Fulwider studied him. "Does that mean North is no longer wanted?"
"I just finished wiring cancellations to my pick-up order. Not that any are needed, the way he operates."
"Then I'm free to go?"
The sheriff rumpled his hair energetically, releasing a cloud of yellow dust. " 'Go' is the most important word in that question. Go, and keep going. Since you are not wanted for anything either, I have no authority to order you out of town, but Mrs. Adamson and I would consider your loss a great gain, if you understand a foreigner's use of the language."
"When is the next train east?" asked the other.
FINAL NOTES
In one of those twists of fate that so delight historians, a bounty of sorts was eventually paid on the hide of Black Jack, though the amount and the circumstances could hardly have been predicted.

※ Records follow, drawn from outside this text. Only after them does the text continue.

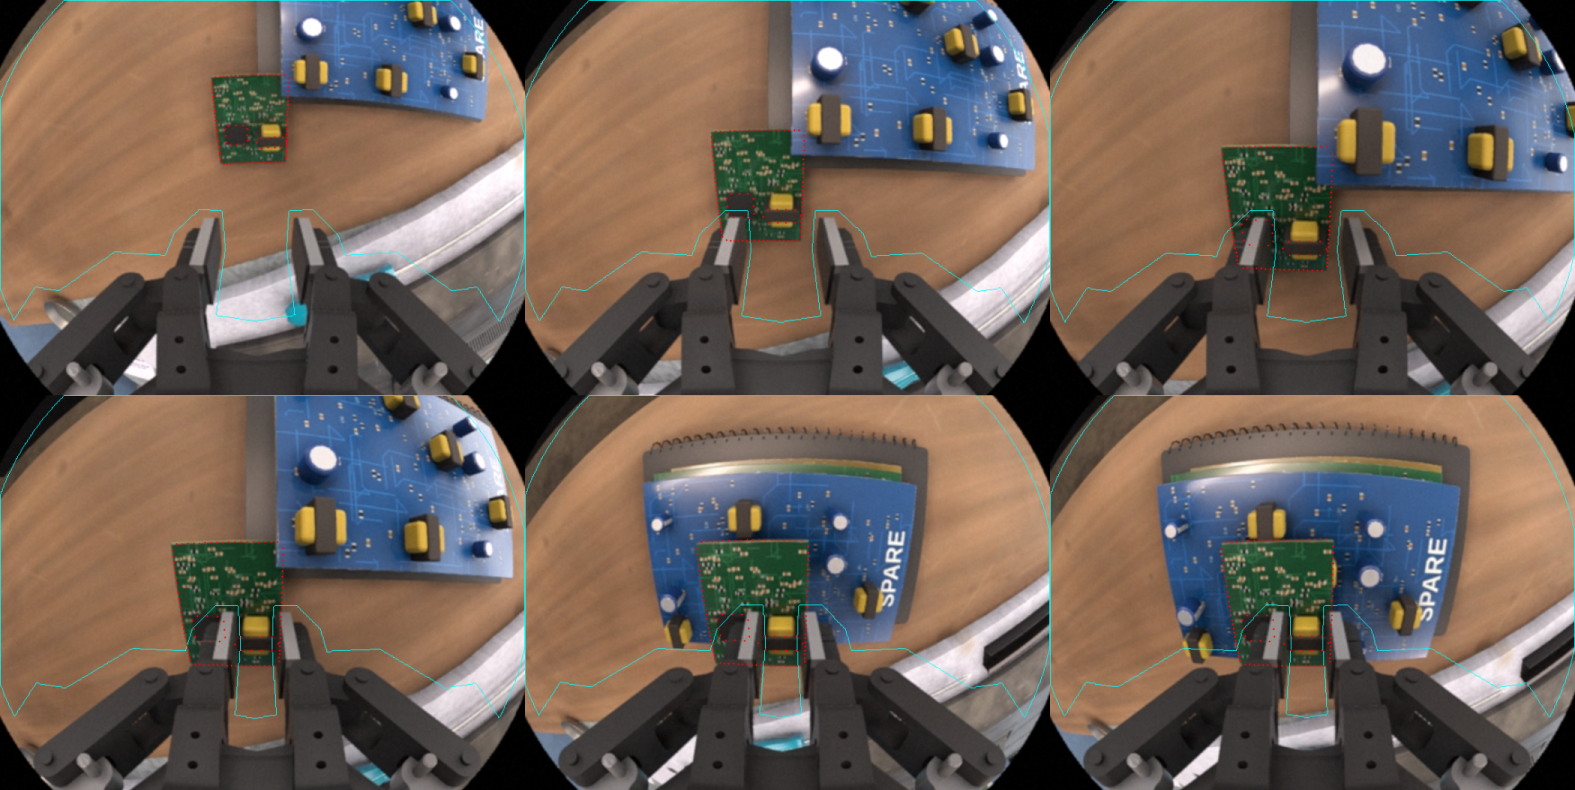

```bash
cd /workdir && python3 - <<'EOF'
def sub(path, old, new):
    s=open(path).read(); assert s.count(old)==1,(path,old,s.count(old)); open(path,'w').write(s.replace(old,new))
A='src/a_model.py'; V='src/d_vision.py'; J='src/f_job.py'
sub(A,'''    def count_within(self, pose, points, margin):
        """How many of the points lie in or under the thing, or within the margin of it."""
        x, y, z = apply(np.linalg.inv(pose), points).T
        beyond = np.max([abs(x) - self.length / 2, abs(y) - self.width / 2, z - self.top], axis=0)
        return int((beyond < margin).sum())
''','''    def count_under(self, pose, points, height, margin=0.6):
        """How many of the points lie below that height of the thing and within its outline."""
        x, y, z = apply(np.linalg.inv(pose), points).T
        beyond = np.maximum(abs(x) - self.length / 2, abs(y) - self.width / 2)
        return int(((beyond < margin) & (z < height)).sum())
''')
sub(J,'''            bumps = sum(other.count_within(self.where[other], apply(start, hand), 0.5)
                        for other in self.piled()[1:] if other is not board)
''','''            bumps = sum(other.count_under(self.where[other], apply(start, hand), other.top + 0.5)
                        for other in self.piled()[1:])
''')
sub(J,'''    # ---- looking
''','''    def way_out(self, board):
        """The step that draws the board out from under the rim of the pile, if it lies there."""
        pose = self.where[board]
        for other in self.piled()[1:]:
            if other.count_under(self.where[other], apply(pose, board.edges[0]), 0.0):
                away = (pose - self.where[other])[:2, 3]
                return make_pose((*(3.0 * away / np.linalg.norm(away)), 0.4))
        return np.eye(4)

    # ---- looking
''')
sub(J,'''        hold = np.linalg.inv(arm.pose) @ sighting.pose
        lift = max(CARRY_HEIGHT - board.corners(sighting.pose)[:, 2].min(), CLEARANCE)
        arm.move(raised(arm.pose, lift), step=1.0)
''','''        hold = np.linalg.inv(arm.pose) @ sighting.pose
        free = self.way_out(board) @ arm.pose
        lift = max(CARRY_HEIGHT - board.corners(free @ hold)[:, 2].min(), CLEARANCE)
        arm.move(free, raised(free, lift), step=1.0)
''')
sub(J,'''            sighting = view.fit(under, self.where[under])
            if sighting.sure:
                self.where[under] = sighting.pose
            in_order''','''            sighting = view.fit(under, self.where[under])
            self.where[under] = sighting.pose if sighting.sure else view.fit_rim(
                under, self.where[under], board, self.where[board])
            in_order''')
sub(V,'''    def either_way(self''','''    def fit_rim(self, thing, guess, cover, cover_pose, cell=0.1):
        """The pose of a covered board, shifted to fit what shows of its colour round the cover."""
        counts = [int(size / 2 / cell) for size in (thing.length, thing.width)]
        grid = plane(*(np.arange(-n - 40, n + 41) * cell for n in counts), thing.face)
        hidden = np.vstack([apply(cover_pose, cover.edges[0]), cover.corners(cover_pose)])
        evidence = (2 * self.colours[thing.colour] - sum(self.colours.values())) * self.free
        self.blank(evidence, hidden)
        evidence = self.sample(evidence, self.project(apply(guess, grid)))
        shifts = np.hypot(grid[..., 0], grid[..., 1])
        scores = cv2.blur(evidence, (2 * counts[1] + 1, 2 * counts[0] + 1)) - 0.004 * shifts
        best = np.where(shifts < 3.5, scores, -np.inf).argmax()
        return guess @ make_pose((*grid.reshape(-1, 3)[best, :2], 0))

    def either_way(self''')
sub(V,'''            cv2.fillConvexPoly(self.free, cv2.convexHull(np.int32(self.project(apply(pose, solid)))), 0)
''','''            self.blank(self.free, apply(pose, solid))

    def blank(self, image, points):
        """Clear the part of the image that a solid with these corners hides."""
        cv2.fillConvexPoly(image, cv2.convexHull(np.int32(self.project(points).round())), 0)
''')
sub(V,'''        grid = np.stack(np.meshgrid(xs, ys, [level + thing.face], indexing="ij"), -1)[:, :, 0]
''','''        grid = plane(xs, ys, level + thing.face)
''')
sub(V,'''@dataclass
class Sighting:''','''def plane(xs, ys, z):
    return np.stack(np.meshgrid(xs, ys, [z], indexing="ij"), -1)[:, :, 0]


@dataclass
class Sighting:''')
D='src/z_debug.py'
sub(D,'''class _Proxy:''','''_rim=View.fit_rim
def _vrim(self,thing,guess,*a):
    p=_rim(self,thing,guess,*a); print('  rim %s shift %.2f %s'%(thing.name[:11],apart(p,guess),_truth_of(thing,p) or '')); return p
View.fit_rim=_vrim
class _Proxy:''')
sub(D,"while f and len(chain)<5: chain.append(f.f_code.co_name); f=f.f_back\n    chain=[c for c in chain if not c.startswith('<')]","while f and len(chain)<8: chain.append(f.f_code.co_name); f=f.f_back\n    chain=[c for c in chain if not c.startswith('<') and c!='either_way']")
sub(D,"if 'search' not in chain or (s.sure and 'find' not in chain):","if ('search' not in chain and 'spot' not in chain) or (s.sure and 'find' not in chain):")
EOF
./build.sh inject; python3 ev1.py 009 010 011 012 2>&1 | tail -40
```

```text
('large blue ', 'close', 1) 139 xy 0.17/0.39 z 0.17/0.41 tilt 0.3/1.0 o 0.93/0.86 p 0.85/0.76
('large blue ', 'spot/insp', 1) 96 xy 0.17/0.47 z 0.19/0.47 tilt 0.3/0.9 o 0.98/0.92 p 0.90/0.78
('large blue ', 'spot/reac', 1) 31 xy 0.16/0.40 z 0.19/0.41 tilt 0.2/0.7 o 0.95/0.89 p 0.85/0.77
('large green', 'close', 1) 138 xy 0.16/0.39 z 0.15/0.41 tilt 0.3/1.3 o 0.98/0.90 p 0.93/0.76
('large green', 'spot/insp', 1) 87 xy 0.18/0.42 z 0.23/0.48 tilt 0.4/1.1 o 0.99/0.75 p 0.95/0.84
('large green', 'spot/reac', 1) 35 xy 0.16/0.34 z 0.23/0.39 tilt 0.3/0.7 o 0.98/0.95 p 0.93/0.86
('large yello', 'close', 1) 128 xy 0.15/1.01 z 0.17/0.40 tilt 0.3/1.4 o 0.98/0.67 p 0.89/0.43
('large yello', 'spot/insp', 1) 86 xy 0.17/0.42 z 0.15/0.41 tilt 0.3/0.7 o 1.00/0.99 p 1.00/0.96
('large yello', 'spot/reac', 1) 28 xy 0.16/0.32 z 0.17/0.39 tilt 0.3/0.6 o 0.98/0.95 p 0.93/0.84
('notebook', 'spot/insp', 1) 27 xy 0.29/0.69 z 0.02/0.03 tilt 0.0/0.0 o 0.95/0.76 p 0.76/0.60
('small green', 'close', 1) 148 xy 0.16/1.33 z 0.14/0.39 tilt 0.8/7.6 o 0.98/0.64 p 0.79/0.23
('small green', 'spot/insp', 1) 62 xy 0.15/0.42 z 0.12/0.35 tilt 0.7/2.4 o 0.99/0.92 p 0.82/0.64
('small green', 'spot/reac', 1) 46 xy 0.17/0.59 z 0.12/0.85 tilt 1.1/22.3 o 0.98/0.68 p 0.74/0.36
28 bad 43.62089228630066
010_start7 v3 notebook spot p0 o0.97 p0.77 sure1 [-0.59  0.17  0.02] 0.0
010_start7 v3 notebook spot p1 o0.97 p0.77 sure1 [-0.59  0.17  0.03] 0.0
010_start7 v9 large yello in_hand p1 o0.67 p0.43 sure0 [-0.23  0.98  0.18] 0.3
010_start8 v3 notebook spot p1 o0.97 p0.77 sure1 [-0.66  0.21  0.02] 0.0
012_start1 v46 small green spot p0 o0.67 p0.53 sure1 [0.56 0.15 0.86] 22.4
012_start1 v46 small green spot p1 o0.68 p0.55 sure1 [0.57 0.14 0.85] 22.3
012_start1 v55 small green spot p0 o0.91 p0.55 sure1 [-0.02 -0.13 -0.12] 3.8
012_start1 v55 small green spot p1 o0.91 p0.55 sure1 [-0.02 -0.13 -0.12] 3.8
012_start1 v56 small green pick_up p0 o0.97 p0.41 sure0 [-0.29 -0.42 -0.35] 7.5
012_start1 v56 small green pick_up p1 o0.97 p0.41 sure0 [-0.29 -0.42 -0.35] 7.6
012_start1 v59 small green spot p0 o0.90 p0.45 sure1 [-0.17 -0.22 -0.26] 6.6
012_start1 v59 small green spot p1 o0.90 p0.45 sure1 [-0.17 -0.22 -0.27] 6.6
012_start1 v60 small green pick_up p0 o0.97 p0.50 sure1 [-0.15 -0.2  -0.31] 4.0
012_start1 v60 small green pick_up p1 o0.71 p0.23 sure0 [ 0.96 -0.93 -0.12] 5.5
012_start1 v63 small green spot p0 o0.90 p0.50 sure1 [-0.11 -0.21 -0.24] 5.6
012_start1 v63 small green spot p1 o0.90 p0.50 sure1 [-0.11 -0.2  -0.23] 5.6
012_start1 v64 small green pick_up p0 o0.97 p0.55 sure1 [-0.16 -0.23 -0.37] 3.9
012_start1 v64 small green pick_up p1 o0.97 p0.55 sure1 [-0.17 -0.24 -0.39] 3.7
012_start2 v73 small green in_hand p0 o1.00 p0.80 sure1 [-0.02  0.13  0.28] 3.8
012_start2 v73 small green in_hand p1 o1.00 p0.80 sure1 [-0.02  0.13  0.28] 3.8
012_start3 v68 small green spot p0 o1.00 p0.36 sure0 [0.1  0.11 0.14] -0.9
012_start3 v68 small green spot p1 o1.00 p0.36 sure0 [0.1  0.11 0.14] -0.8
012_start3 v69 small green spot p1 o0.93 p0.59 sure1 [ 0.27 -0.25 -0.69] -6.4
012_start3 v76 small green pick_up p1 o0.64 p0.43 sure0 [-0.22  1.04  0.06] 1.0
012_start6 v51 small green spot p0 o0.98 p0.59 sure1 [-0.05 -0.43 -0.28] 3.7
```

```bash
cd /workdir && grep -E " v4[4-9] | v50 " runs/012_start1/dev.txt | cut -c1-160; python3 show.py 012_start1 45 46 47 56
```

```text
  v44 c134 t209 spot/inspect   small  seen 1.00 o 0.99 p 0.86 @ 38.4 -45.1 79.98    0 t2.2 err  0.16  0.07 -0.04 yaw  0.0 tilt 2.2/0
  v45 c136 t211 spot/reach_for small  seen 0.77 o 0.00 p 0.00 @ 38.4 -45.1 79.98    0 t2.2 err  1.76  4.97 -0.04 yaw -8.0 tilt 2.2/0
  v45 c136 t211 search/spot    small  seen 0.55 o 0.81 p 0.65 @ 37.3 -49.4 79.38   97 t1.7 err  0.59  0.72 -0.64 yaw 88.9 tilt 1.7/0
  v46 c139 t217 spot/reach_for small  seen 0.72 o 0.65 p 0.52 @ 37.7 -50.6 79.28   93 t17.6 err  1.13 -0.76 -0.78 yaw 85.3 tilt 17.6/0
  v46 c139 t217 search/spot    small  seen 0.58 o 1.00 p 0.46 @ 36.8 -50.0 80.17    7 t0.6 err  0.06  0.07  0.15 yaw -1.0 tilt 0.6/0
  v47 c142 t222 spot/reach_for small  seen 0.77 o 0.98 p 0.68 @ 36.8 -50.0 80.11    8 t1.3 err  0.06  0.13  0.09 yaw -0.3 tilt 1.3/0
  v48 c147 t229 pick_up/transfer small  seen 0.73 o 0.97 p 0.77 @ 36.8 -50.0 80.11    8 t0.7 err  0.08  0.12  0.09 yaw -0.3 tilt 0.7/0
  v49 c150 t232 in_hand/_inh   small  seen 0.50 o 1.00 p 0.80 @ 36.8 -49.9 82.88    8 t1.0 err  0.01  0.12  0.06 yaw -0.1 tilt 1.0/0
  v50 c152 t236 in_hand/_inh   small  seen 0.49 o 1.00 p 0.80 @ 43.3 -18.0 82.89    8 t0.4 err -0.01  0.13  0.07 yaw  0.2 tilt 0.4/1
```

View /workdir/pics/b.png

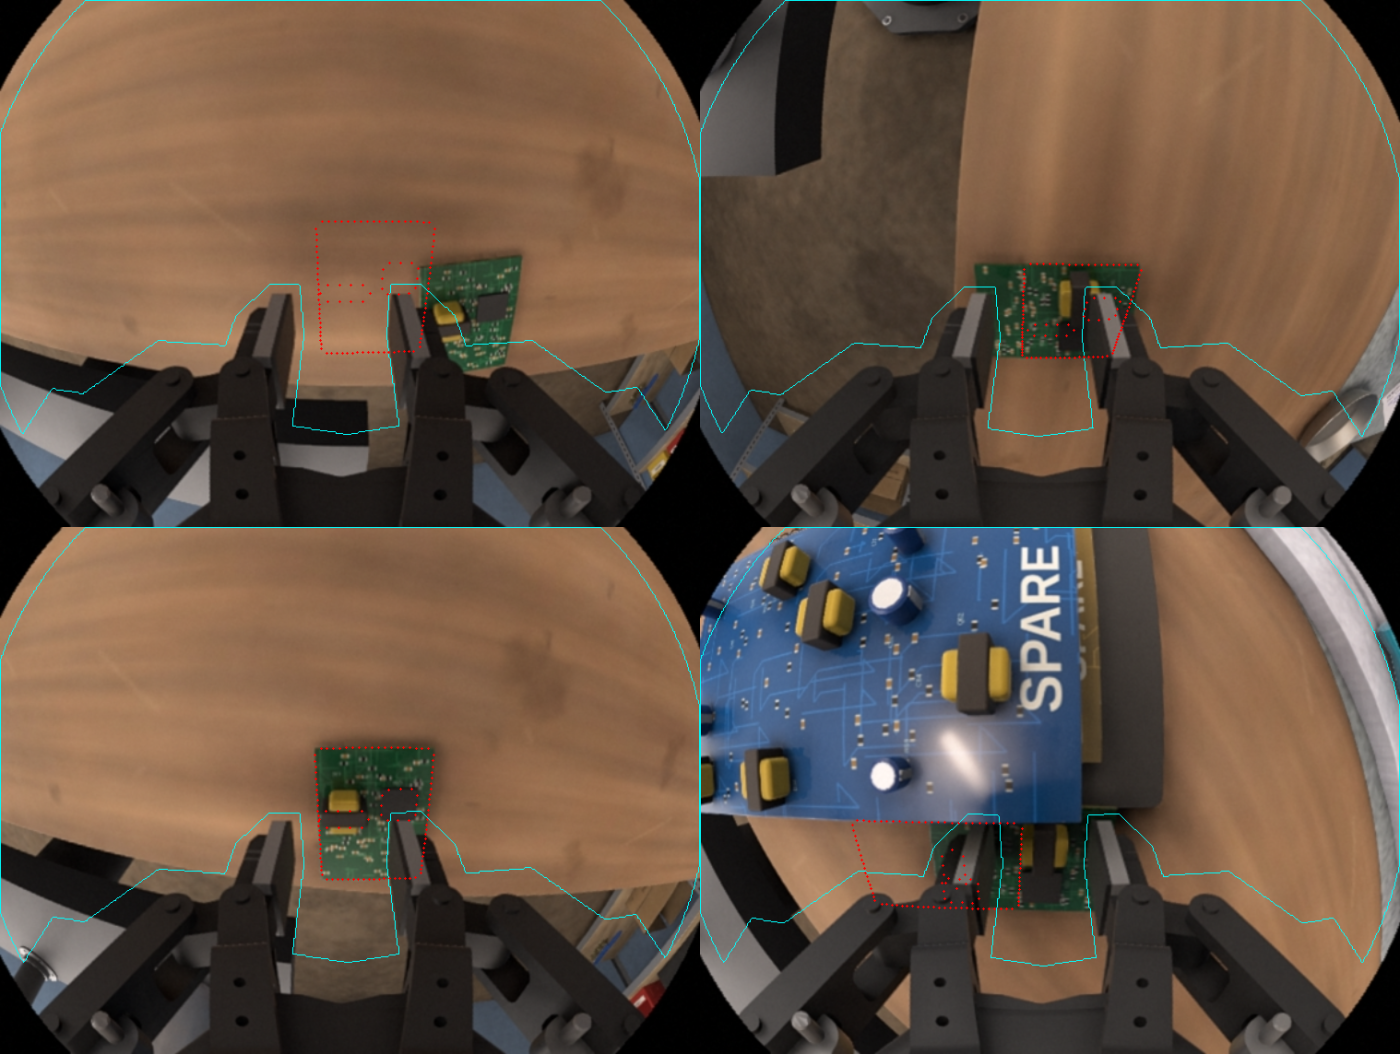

Months after the events described in the previous narrative, an itinerant hunter roaming the forests east of the Caribou Mountains came upon the bones of a large wolf nearly a mile below Angel's Peak. On a hunch he claimed one of the few remaining patches of black-and-gray hide, cured it and sold it for whiskey money in Rebellion. The patch, eighteen inches long and shaped somewhat like a bow tie, eventually found its way into the hands of Nelson Meredith, who displayed it on a wall in his office until his dismissal following an audit of Newcastle accounts in 1888. It disappeared for a time, resurfacing behind the bar of the Timber Queen saloon in 1905, where it was destroyed in a fire that swept through town two years later. At that point, both it and Rebellion passed from the western scene.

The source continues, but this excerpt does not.